Sunday, December 30, 2012

For Shame: Mental Illness, Violence and Discrimination

When some toll the bells for the deaths at Newtown, they ring them 26 times for the poor dead children and their educators. They do not ring the bell for Nancy Lanza, shot four times in the head while she slept. It's true, she violated a basic tenet by keeping guns ... lots of incredibly dangerous guns ... in a lock box in her house while she had a clearly emotionally disturbed son at home. I don't understand that. But I do know that Nancy Lanza didn't get the help she needed to deal with a situation that turned out to be vastly more dangerous than any speculative future she was armed for.

The Christian Science Monitor reported on Dec. 19 that Nancy Lanza may have been trying to get her son into treatment against his will.  The article notes:

Mothers are the highest percentage of people murdered by mentally ill young men, (Professor Liza) Gold (of Georgetown University) said. "The (young men) are usually living at home because they are dysfunctional ... The moms don't bail. These are their children.  They hang in with them, they try to get them help. And they're the ones that get killed."  

Sometimes they are just the first ones.

The NRA ... an organization that seems to exhibit its own mental health problems on a regular basis  ... has responded to Newtown by demanding more guns in schools and a national database of the mentally ill.  NAMI and other organizations ... like anyone with sense, really ... has condemned this.

Law already exists, it points out, to report the names of people "adjudicated as mentally defective" to the National Instant Background Check System.  This has never been implemented correctly because of the terms "adjudicated" and "mentally defective."  No one knows what they mean, but they offend almost everyone.  NAMI is calling once again ... as it did after Virginia Tech ... for Congress to clean up this law by adopting standards for the system that are consistent with modern medical knowledge and clear legal procedures.

The discrimination against people with "mental illness" is overpowering, and the fact that less than one-third of people who have it get treatment is appalling.  What if less than one-third of the people with brain cancer, with epilepsy, with dementia ... got treatment?  All are brain diseases. Period.

People don't get help because of the discrimination. And the discrimination gets worse when someone with a mental illness starts shooting people.  It's a terrible cycle that needs to stop.
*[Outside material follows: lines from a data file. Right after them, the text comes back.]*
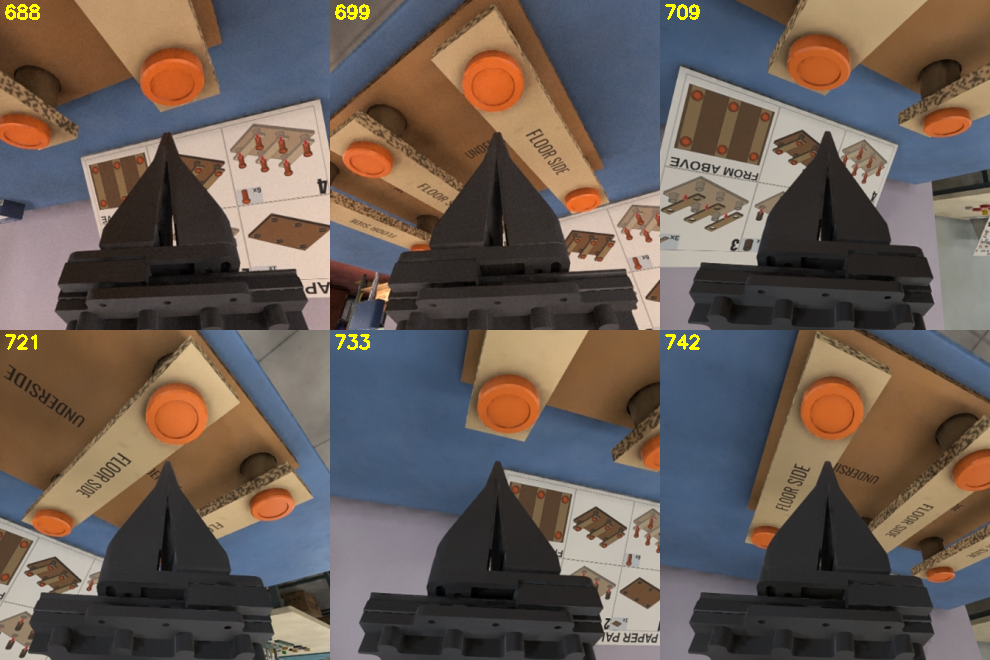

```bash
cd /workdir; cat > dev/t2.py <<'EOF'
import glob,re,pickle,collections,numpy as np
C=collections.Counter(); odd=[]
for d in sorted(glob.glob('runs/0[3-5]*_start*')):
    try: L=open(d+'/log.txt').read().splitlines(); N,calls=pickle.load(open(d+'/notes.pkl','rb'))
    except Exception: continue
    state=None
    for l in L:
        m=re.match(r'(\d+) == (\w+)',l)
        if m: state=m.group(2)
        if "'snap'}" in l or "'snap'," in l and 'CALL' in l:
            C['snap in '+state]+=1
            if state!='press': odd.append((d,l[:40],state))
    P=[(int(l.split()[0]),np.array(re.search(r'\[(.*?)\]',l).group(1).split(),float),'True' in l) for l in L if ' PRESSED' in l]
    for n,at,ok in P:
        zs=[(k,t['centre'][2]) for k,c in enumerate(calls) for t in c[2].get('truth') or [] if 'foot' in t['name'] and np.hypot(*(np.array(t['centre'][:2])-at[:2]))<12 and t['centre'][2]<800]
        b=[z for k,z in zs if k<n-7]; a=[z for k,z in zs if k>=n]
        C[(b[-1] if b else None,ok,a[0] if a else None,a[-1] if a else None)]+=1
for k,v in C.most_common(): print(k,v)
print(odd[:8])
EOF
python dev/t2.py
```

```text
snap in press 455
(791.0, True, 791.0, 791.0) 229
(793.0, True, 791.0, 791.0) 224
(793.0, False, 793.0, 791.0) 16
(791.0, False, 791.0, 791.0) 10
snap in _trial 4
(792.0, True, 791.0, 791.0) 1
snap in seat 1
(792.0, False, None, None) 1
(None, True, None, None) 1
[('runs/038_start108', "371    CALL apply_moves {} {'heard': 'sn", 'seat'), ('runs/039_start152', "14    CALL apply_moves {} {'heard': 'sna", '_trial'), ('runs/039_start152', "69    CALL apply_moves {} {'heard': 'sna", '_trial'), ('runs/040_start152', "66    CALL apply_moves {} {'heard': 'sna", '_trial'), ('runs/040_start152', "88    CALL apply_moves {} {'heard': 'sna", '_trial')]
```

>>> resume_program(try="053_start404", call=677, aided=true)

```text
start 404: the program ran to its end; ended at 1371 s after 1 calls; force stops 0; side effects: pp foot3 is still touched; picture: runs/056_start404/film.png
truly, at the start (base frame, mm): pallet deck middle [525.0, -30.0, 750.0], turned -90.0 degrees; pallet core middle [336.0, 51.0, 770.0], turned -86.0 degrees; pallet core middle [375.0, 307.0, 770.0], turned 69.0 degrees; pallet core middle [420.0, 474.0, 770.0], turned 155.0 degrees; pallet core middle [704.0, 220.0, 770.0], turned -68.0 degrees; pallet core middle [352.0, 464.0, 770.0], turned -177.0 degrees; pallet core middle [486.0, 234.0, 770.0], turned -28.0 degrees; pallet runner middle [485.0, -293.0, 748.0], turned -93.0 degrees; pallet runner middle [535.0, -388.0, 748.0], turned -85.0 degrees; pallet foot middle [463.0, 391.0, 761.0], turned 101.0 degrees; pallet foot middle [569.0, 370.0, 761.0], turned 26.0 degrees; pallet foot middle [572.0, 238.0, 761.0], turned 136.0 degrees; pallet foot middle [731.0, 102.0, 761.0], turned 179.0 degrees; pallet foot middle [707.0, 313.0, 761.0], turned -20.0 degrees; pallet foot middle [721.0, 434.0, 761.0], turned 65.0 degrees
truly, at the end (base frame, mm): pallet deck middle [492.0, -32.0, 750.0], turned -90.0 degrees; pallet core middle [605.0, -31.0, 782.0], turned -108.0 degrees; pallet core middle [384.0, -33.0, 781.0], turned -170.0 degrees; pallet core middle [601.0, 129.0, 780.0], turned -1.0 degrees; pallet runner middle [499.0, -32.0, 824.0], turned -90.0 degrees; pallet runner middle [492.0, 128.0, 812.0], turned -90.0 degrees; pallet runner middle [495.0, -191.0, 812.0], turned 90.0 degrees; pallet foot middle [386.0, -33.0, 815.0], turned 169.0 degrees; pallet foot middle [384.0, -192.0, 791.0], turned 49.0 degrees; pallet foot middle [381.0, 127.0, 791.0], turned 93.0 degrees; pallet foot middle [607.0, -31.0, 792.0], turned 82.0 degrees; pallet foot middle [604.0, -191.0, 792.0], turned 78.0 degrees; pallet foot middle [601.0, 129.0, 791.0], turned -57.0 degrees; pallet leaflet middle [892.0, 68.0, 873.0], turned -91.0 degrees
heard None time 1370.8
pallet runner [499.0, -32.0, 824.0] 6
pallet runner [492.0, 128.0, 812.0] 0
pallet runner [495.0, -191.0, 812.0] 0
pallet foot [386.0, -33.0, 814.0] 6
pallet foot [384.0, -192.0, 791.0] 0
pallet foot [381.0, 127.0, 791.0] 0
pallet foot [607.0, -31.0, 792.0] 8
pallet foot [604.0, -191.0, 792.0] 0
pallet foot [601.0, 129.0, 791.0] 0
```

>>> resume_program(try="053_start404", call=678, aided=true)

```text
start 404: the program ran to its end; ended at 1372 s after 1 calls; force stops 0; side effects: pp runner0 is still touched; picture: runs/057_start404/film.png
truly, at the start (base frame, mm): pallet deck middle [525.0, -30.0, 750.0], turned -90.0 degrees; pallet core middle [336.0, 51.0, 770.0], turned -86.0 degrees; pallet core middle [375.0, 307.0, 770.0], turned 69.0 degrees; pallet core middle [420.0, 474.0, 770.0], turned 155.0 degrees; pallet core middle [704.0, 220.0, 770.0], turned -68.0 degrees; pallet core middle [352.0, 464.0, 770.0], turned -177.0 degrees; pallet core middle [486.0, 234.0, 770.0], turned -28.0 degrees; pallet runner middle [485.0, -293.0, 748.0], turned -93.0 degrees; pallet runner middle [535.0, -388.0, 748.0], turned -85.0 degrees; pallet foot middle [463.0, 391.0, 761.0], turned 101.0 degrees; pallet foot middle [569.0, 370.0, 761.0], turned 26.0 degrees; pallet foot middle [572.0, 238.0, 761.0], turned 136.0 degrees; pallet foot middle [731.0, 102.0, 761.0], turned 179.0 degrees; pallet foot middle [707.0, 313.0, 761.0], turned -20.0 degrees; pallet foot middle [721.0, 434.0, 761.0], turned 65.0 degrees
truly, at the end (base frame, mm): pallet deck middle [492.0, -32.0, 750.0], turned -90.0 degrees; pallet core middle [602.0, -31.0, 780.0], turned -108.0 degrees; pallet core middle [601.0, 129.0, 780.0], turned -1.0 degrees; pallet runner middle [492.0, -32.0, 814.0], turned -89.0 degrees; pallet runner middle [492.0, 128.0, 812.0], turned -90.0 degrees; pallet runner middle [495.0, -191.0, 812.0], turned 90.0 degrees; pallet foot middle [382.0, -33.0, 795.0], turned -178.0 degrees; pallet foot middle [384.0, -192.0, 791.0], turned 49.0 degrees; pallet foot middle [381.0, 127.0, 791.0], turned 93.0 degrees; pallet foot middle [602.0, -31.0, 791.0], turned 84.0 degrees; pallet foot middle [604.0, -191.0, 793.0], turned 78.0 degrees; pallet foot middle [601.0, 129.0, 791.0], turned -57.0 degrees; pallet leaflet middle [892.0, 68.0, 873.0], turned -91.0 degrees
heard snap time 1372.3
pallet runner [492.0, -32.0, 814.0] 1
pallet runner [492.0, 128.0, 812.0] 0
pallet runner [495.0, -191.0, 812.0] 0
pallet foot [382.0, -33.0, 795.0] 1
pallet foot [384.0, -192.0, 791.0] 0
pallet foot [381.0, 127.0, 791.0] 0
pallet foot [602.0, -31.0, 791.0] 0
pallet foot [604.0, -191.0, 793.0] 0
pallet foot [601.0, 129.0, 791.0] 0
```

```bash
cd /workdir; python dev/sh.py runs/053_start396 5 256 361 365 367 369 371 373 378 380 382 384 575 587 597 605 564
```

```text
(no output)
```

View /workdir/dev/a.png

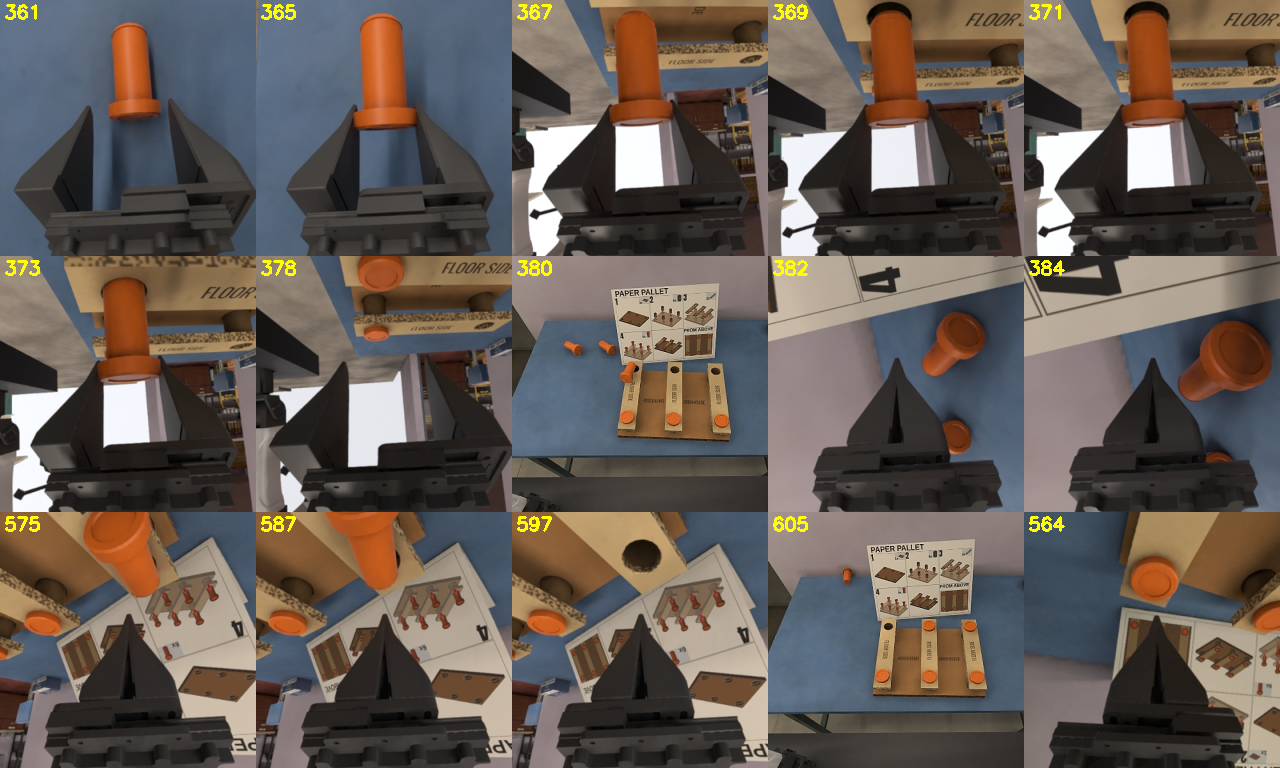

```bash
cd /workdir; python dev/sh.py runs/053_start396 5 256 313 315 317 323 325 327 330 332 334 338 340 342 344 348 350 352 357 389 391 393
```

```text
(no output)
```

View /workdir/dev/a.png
The facts are that the vast majority of people with mental illness ... or brain diseases ... are not violent. They are, in fact,  more likely to be the victims of violence ... shot by police, robbed, killed ... than you are.

But the system had to change to make it easier for families to get help when a person is dealing with an emerging psychosis. Often the young person is angry, scared, confused, paranoid. Families need a clear path to get help and support. They need the colleges they are paying to call them and tell them their concerns about their son. They need the schools and workplaces to call when they drop out. They need the therapist to call even when the child is a young adult. They need easy access to psychiatric help and medication ... not eight-month-long waiting lists.  They need to be able to allow the young person stay in a treatment facilities for more than three days when the meds don't start working for weeks.  Families need help, and because of the discrimination, they don't get it.

During the early days of the AIDS crisis, Dr. Don Francis asked a famous question at a meeting with the American Red Cross and other blood bankers who continued to deny that AIDS was a blood-borne illness: How many dead hemophiliacs will it take? "Tell us a number you need.  If we have 20, 40, 100 cases ... will you believe it then?"  I'm beginning to wonder how many of these terrible events will take place before families finally get help.